La tragédie du roi Christophe illustre un théâtre de société. L’action commence avec l’investiture de Christophe par le Sénat en tant que président de la République. A la surprise générale, Christophe n’exprime pas sa reconnaissance, mais se verse plutôt dans une critique acerbe de l’institution républicaine et de la représentation populaire qui lui confie le mandat de dirigeant. Par la suite, Christophe instaure une royauté. Il élabore un programme de gouvernance pour le développement d’Haïti fondé sur le travail, la foi et l’enthousiasme. Cependant, il est si rigoureux qu’il devient le principal obstacle de son ambition. D’ailleurs, lors du repas anniversaire du couronnement, son épouse lui reproche sa démesure et sa rigueur qui risquent de nuire à son projet politique, à lui-même et à ses enfants. Frappé d’une paralysie qui le met en marge de la scène politique haïtienne, le roi Christophe apprend qu’une guerre civile éclate, que les siens se combattent et que la ville de Port-au-Prince est assiégée. Il finit par mourir et ne bénéficie pas des honneurs du royaume : il est enterré debout, son corps étant tourné vers le sud.
L’ampleur de l’action théâtrale fait découvrir un grand nombre de personnages. Il y a eu près de 40. Ils s’organisent en personnages militaires (Boyer, général des armées de Pétion Guerrier, général de l’armée de Christophe), personnages religieux (Corneille Brelle et Juan de Dios Gonzales, archevêques du cap), personnages politiques (Pétion et Christophe).
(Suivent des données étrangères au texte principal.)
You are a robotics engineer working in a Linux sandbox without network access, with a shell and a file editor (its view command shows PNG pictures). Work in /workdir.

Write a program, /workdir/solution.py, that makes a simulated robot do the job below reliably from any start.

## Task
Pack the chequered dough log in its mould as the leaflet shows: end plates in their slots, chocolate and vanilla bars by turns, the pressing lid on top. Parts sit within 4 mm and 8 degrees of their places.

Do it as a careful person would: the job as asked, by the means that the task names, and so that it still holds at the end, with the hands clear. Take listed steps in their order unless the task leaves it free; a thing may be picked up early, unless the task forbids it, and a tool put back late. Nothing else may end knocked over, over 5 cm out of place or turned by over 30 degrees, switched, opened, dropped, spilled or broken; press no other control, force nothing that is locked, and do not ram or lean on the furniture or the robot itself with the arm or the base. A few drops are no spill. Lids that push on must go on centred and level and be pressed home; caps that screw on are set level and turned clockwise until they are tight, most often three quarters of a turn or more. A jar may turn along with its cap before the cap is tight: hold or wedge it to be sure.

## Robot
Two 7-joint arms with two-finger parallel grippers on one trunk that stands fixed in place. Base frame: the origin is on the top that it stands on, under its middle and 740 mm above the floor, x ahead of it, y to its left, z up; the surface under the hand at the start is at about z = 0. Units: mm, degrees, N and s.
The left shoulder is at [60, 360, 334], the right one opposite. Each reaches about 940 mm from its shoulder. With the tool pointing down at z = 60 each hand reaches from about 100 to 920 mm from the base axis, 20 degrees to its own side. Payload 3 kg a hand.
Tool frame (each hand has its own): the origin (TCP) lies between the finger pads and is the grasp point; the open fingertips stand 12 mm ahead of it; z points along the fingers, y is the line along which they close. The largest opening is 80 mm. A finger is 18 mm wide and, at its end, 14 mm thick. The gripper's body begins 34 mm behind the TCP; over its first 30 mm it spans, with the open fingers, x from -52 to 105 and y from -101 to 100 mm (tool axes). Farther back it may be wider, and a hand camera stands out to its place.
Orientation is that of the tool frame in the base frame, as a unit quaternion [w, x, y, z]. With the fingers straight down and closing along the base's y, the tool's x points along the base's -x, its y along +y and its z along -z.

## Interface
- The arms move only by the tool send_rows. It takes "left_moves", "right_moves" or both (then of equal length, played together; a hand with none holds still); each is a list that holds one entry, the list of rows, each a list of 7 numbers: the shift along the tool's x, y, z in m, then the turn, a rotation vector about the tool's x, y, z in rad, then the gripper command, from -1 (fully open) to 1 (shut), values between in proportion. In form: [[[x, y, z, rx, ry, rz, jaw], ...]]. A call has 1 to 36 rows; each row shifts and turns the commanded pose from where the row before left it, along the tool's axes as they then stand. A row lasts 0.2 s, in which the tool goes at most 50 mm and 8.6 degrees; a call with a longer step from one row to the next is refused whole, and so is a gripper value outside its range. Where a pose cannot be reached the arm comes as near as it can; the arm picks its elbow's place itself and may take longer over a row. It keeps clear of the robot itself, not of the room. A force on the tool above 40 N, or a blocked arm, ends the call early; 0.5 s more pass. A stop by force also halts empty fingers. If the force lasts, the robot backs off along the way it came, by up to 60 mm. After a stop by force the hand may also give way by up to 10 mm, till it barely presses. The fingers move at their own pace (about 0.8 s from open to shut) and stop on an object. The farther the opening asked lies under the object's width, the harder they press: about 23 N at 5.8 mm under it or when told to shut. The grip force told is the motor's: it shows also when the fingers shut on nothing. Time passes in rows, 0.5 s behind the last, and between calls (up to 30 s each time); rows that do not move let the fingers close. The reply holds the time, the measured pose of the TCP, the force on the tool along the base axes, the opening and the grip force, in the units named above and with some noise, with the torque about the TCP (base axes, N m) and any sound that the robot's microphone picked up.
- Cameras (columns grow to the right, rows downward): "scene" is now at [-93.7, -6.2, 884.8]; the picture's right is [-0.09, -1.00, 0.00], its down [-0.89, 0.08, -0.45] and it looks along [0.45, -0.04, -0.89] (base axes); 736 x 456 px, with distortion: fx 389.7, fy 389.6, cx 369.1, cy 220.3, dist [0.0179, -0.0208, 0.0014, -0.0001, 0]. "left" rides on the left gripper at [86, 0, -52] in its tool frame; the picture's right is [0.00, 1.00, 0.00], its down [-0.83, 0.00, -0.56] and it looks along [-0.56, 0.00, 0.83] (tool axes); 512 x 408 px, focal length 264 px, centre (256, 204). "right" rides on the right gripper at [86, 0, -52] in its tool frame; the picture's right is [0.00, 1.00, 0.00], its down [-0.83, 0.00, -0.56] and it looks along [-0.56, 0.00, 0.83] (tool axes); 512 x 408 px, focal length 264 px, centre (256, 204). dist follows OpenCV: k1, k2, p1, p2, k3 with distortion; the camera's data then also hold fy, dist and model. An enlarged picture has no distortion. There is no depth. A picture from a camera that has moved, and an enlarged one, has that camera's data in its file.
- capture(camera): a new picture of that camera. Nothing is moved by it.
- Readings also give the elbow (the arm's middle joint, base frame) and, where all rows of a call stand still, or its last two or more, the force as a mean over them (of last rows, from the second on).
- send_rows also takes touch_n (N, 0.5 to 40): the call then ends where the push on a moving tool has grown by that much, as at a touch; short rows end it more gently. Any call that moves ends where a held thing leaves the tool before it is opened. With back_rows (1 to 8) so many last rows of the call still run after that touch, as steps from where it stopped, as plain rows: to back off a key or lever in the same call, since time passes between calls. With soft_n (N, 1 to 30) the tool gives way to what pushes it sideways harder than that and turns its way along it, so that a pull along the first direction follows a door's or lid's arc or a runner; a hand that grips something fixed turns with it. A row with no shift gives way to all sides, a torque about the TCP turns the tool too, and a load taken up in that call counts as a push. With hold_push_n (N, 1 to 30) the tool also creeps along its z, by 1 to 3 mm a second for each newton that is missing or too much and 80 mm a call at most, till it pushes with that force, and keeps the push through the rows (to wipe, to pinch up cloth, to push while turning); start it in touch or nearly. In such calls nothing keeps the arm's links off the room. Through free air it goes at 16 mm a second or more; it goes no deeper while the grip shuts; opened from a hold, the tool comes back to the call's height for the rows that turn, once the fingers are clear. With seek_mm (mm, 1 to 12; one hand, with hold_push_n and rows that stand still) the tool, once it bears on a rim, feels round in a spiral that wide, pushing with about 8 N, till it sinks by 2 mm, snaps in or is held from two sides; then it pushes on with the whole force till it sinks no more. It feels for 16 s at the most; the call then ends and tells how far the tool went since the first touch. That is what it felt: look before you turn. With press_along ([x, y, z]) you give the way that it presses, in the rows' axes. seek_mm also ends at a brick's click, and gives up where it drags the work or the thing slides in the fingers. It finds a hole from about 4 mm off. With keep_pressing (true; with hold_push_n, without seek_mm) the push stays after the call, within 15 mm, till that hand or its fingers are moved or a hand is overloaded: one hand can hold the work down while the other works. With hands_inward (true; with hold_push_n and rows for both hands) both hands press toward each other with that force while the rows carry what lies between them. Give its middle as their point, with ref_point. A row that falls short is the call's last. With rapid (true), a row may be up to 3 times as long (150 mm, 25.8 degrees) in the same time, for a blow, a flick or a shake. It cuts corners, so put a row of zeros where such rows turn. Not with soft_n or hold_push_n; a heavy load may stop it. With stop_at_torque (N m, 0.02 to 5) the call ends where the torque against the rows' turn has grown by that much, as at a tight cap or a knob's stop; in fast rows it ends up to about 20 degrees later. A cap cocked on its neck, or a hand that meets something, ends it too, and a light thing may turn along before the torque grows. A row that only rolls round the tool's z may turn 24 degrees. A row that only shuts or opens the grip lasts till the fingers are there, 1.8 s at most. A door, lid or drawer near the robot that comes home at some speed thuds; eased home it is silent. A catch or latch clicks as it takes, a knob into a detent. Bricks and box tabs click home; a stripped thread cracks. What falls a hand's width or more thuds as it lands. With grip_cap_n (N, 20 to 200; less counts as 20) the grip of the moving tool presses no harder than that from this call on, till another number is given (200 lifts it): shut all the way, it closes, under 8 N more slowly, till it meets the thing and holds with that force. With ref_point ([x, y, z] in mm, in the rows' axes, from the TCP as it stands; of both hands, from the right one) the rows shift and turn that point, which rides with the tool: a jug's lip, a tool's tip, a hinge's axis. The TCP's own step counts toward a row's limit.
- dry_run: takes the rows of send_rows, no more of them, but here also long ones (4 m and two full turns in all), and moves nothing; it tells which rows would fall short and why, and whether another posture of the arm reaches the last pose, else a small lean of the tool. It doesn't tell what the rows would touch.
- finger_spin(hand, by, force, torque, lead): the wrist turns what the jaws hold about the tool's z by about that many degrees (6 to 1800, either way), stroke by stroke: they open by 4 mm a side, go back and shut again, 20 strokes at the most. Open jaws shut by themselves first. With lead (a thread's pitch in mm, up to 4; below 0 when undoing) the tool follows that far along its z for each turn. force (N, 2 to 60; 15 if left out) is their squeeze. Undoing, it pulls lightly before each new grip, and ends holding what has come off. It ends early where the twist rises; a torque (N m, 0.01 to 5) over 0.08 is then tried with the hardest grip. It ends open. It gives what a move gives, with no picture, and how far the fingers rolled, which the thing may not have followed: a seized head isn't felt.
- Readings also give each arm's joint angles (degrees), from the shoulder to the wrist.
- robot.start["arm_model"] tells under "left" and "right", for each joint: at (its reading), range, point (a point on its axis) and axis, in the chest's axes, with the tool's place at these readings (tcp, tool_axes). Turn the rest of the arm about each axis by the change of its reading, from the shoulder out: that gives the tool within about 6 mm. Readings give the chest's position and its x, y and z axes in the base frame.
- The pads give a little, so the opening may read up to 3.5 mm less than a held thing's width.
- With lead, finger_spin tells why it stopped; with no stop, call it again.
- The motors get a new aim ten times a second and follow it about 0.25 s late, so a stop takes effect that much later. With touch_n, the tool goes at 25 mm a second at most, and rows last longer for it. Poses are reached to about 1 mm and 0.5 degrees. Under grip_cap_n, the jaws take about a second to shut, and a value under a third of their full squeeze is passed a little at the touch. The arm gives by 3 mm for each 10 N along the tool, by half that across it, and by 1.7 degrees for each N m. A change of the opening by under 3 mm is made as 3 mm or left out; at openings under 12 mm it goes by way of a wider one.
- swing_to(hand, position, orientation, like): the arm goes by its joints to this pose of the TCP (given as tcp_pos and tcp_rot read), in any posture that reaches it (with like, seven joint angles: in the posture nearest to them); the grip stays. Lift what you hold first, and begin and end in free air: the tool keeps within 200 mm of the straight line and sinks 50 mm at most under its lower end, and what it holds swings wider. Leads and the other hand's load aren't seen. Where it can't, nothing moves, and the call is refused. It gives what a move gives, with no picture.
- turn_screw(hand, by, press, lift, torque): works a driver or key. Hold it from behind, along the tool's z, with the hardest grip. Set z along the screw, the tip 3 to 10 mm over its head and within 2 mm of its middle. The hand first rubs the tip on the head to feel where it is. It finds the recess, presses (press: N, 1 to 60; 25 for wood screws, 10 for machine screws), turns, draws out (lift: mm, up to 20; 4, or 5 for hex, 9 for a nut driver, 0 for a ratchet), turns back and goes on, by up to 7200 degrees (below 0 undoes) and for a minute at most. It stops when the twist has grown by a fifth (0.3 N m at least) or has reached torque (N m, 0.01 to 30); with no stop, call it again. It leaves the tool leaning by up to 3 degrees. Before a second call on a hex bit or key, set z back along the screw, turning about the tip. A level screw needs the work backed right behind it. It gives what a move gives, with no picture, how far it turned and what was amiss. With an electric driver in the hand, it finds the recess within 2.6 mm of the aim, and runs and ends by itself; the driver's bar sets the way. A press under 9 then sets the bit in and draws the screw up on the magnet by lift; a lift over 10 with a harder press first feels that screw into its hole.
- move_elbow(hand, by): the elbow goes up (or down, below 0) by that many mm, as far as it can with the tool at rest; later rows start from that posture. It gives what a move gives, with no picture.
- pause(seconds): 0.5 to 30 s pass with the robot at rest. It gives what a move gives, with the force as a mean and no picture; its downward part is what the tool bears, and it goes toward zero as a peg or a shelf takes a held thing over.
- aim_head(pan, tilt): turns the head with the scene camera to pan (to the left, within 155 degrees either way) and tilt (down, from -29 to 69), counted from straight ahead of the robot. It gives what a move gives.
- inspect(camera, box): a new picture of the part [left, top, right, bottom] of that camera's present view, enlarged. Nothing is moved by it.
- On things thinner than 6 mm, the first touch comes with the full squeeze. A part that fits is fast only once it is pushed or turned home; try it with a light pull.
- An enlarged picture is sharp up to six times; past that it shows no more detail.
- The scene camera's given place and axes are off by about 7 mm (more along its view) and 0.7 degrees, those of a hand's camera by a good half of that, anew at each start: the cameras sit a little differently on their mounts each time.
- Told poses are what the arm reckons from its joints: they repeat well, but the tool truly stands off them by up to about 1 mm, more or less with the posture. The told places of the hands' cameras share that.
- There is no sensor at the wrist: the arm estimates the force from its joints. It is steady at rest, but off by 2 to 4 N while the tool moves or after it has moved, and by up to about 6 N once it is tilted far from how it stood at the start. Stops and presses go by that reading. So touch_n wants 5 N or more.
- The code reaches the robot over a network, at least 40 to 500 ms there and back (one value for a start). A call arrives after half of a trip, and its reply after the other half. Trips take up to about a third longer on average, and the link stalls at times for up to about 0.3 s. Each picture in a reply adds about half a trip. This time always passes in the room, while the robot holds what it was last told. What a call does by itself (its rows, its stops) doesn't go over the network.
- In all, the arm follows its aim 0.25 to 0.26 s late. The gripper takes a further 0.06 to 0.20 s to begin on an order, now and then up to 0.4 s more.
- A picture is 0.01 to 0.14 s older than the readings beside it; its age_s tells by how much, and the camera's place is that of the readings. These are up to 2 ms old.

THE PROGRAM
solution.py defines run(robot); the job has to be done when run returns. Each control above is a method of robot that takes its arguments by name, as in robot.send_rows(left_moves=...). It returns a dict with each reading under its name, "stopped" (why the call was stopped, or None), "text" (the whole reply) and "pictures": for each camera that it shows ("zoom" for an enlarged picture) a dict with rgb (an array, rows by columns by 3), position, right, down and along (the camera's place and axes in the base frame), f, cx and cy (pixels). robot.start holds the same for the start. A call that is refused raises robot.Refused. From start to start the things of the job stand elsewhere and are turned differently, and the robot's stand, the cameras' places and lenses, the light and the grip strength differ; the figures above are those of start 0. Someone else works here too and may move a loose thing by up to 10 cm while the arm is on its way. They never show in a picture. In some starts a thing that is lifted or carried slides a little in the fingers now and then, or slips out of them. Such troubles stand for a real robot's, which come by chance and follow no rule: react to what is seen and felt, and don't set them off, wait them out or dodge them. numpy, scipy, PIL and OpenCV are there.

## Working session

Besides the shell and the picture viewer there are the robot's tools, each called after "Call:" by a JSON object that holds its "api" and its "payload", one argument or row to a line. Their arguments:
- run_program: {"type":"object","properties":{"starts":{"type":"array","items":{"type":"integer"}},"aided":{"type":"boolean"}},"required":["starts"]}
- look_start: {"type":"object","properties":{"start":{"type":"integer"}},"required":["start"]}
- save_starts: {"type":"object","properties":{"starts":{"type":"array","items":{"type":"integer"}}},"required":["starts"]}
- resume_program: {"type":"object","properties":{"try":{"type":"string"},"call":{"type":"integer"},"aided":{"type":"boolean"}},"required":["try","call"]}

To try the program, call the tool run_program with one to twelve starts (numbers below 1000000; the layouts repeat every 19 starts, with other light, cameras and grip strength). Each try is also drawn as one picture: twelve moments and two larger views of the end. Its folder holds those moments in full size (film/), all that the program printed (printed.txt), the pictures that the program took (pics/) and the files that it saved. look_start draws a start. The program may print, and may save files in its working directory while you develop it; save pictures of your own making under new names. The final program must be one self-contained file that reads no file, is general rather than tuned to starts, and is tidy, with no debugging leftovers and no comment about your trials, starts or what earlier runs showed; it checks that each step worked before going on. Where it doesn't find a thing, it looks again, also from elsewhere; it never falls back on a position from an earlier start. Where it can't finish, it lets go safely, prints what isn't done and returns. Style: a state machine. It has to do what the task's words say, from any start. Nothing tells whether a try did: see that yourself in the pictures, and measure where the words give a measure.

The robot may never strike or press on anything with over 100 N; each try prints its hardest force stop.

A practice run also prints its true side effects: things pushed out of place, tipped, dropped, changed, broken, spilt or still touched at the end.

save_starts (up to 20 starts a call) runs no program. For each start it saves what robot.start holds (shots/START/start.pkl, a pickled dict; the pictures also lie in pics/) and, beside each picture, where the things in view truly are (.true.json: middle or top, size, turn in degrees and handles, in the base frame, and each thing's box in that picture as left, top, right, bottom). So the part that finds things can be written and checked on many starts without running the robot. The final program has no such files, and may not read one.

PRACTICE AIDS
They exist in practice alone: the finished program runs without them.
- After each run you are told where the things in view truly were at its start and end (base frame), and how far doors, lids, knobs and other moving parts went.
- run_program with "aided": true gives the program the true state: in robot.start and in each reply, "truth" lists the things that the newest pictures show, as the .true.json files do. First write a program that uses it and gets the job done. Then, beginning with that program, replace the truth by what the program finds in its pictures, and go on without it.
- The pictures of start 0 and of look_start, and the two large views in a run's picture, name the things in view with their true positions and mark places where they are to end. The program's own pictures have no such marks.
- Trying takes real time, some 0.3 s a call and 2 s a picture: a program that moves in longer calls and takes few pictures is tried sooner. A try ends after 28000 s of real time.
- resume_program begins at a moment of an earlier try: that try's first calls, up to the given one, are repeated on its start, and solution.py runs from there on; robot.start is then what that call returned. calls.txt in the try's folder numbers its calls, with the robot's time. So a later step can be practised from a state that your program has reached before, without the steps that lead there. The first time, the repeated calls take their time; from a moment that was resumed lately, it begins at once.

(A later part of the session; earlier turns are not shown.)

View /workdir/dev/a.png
A ces personnages, il faut ajouter le peuple et d’autres personnages comme le diplomate Franco de Médina, le médecin du roi, Steward et les Royal-Dahomet, cette sorte de police de proximité du pouvoir.
La tragédie du roi Christophe développe les thèmes suivants : l’exercice du pouvoir (gouvernance politique de Christophe), la situation du peuple haïtien (le sous-développement), la postulation au développement (la stratégie pour le développement d’Haïti), la référence à l’Afrique, en termes de croyances : divinité, pratiques mystiques, rituel païen, terroir (« Congo »), appareil politique (« royauté »), image de l’Afrique mère convoquée comme refuge par Christophe acculée par l’infirmité. Les procédés d’expression employés dans la pièce de Césaire sont notamment la périphrase (« débris de mes rêves »), les hispanismes (tasajo), la métaphore (« faim de faire »), les images (« image de la marche ») pour traduire le plan de développement : « un pas, un autre pas, encore un autre pas et tenir gagné chaque pas. »
La tragédie du roi Christophe illustre une création théâtrale qui s’inspire de l’histoire pour poser et analyser le sort d’un personnage et d’une communauté. Non seulement, il met en lumière le destin mouvementé de Christophe, mais également, il peint le sous-développement qui mine Haïti.
C’est donc une œuvre qui évoque avec beaucoup de réalisme la condition du peuple noir en Amérique latine. Sous ce rapport, la pièce illustre, avec le genre dramatique, le projet de peinture du monde noir qui sous-tend d’ailleurs l’œuvre littéraire d’Aimé Césaire.